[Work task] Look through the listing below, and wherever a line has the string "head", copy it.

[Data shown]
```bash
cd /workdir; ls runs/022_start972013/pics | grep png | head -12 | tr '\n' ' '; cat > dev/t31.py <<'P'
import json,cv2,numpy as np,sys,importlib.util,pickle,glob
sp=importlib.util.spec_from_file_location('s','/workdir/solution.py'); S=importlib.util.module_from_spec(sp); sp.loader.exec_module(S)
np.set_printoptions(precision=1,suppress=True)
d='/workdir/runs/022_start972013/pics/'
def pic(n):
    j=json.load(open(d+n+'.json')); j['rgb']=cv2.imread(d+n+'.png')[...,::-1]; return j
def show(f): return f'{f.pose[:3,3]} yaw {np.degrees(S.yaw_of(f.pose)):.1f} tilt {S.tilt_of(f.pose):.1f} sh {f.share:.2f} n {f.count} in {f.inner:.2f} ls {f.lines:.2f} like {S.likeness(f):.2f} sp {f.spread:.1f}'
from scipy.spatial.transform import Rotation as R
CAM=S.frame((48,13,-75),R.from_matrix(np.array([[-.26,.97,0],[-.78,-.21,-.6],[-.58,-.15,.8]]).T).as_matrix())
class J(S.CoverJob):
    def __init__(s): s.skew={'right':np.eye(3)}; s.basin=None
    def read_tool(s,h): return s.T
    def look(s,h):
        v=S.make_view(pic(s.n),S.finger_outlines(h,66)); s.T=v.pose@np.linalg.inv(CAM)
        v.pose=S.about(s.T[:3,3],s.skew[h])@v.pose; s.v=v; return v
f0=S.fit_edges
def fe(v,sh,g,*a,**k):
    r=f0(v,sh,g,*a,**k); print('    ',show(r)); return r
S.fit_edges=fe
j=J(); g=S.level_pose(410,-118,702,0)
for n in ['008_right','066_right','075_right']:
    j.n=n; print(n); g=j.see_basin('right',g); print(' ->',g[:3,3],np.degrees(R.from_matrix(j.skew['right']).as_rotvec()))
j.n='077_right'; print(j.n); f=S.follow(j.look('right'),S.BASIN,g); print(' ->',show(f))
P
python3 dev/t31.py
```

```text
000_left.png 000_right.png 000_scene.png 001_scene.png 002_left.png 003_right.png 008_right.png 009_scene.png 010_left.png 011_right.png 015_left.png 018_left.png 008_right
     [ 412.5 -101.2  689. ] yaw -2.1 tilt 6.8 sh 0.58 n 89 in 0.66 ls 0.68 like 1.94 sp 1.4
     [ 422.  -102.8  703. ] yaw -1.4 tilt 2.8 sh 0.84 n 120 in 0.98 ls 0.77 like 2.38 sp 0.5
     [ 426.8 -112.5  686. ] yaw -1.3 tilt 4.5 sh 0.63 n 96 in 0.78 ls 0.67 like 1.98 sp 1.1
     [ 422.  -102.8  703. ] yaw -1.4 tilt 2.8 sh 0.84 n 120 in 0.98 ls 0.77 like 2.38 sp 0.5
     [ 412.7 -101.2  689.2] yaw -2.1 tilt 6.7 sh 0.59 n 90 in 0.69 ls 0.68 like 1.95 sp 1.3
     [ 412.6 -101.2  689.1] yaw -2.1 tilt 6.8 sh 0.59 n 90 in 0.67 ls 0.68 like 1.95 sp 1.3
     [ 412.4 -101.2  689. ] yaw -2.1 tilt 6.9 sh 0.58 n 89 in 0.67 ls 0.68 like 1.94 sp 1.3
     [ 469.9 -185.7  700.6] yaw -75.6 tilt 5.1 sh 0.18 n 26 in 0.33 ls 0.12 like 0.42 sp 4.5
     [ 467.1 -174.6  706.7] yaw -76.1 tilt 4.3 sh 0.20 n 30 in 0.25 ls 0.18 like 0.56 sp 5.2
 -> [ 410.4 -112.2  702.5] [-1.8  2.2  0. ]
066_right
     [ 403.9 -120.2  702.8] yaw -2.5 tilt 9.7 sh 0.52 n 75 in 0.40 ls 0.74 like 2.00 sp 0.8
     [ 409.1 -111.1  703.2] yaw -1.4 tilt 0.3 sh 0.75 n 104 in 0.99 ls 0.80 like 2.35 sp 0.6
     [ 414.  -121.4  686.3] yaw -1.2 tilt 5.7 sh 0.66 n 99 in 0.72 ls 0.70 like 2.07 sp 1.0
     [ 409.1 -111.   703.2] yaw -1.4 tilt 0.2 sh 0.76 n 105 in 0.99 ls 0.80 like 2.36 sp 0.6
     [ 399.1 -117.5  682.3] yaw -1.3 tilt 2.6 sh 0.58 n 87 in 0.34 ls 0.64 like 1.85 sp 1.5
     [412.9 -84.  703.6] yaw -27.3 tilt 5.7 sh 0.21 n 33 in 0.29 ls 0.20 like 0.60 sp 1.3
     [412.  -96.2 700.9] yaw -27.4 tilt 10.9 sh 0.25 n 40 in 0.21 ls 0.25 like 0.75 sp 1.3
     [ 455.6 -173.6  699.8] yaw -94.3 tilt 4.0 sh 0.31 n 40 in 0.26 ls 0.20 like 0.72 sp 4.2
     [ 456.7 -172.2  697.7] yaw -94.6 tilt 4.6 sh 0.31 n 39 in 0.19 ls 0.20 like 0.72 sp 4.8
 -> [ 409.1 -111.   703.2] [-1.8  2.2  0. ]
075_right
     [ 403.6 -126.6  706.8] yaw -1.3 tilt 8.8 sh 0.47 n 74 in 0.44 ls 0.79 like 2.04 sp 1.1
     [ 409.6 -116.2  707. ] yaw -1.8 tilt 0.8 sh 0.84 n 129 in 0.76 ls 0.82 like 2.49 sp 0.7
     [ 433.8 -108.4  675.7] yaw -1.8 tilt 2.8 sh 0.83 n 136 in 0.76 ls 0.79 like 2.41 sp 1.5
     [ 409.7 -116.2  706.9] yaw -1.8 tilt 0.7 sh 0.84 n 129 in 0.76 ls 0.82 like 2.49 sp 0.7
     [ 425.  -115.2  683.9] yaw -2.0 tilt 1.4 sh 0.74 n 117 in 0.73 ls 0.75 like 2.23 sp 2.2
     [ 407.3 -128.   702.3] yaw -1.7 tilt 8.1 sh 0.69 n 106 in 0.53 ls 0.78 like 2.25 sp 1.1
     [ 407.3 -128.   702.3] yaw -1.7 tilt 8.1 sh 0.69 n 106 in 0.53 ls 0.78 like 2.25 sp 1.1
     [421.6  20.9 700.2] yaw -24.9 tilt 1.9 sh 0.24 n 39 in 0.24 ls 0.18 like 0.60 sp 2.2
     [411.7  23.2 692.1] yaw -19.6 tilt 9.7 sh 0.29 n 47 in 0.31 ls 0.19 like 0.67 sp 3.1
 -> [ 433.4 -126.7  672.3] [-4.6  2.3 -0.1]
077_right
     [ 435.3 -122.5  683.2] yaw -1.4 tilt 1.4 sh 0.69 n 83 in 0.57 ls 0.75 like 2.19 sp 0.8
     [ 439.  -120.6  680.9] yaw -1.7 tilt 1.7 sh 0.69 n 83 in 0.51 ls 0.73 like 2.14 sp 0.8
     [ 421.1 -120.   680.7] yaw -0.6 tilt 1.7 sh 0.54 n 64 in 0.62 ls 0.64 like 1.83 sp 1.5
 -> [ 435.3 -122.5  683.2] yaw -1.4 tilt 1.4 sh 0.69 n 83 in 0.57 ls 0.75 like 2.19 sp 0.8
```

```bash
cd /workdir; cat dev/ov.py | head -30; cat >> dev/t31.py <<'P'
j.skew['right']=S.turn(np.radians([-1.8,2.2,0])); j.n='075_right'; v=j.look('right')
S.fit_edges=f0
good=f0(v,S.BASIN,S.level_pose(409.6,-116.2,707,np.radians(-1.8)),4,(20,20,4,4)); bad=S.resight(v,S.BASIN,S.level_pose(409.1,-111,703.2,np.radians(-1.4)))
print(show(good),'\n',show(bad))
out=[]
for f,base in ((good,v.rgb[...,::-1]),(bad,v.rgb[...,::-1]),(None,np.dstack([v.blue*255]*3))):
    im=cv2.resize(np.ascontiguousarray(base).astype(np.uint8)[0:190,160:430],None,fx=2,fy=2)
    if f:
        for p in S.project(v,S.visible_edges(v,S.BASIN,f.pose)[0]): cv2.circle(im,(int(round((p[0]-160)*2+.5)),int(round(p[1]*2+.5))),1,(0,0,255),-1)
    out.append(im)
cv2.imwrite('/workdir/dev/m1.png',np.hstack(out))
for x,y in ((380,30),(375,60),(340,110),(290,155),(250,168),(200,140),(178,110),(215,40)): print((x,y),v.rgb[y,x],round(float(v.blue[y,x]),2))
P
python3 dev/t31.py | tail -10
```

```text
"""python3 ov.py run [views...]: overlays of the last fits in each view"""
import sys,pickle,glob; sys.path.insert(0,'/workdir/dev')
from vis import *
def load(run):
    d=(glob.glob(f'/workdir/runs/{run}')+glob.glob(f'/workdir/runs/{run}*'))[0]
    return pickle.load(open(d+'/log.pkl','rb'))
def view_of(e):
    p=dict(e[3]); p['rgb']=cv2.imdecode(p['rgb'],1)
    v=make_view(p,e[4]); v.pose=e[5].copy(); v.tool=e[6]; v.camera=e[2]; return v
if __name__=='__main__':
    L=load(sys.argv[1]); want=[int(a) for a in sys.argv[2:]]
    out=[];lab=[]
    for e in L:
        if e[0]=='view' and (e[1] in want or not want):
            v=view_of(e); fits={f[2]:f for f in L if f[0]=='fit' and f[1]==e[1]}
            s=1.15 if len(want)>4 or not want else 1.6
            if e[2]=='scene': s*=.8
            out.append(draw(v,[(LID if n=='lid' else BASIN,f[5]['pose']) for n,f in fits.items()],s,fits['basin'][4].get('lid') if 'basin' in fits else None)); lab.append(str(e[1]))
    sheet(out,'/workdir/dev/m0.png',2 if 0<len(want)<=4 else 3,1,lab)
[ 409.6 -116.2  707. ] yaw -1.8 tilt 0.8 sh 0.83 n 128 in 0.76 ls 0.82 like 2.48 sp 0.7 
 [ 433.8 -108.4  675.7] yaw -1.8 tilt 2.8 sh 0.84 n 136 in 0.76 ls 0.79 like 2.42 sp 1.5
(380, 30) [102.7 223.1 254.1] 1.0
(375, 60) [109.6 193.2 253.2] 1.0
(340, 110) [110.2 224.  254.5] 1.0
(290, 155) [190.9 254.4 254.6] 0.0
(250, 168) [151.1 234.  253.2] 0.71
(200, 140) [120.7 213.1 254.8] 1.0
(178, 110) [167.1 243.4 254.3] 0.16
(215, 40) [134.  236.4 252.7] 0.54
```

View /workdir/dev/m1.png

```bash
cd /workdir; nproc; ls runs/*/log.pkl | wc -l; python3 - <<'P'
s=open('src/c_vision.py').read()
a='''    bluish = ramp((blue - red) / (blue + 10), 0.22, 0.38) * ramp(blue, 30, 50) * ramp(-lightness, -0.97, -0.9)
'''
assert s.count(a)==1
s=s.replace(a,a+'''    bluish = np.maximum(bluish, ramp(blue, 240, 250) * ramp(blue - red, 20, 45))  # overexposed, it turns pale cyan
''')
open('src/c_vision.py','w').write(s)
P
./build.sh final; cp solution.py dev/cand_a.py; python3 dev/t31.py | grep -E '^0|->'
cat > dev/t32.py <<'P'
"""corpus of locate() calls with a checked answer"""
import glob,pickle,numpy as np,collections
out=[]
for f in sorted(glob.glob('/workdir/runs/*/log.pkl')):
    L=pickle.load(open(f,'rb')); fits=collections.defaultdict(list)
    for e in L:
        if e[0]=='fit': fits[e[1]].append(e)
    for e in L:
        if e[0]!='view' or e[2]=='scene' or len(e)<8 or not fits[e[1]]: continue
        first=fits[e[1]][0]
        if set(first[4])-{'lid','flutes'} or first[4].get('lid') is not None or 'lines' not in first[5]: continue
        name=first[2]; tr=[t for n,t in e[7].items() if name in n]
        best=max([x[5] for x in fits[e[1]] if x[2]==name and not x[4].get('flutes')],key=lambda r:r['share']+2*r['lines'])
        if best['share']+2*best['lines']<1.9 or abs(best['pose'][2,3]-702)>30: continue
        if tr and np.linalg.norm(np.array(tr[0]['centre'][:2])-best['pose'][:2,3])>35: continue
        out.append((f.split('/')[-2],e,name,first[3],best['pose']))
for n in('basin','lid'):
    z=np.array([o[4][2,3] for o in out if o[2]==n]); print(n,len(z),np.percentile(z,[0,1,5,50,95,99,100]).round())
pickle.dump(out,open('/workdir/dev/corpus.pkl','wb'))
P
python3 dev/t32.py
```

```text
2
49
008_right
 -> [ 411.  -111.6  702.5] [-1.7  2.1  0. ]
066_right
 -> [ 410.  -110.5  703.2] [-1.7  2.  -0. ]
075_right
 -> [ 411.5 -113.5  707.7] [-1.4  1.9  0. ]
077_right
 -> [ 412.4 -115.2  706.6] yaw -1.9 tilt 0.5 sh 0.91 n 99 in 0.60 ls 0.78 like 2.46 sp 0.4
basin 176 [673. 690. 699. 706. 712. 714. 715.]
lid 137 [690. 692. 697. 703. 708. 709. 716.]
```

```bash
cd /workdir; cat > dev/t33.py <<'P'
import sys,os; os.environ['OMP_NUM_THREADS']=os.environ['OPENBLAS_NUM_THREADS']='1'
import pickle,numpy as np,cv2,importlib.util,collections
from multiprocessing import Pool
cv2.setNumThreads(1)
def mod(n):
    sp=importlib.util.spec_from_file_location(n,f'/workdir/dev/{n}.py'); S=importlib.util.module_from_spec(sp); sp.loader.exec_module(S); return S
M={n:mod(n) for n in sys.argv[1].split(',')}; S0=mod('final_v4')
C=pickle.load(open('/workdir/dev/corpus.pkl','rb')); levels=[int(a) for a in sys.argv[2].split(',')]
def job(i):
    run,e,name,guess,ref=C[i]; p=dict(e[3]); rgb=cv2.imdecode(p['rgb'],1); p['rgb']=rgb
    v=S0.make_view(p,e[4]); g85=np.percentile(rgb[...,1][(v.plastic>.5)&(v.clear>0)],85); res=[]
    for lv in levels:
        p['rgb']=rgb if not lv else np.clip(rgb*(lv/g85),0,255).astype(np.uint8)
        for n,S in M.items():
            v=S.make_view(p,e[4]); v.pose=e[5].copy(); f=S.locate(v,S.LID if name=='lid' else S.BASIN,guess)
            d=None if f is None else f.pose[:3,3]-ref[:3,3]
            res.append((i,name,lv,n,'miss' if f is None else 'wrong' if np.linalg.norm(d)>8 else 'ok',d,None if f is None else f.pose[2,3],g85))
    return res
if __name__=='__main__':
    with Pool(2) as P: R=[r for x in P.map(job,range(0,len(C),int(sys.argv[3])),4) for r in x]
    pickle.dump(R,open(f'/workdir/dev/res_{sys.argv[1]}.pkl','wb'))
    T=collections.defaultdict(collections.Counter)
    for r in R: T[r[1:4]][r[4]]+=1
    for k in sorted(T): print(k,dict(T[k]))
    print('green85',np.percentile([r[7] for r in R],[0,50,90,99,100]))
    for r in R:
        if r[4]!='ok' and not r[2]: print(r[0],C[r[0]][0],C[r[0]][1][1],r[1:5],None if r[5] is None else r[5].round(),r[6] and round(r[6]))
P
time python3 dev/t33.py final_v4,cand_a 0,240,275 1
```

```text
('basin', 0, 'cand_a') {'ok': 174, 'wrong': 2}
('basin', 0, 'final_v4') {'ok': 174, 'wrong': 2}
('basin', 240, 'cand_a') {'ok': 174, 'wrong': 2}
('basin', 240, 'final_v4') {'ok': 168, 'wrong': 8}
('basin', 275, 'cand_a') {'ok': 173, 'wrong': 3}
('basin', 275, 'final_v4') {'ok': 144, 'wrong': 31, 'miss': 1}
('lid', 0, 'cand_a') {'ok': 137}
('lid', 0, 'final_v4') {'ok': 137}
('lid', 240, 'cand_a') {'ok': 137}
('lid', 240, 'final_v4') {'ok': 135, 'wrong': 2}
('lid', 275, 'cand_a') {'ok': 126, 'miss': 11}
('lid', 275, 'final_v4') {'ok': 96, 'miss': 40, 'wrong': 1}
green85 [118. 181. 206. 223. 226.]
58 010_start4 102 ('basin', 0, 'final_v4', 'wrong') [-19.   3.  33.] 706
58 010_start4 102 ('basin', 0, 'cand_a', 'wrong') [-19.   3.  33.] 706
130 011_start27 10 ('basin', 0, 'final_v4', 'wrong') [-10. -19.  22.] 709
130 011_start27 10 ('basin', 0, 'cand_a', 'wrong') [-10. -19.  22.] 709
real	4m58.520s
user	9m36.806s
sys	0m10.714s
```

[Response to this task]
cd /workdir; ls runs/022_start972013/pics | grep png | head -12 | tr '\n' ' '; cat > dev/t31.py <<'P'
cd /workdir; cat dev/ov.py | head -30; cat >> dev/t31.py <<'P'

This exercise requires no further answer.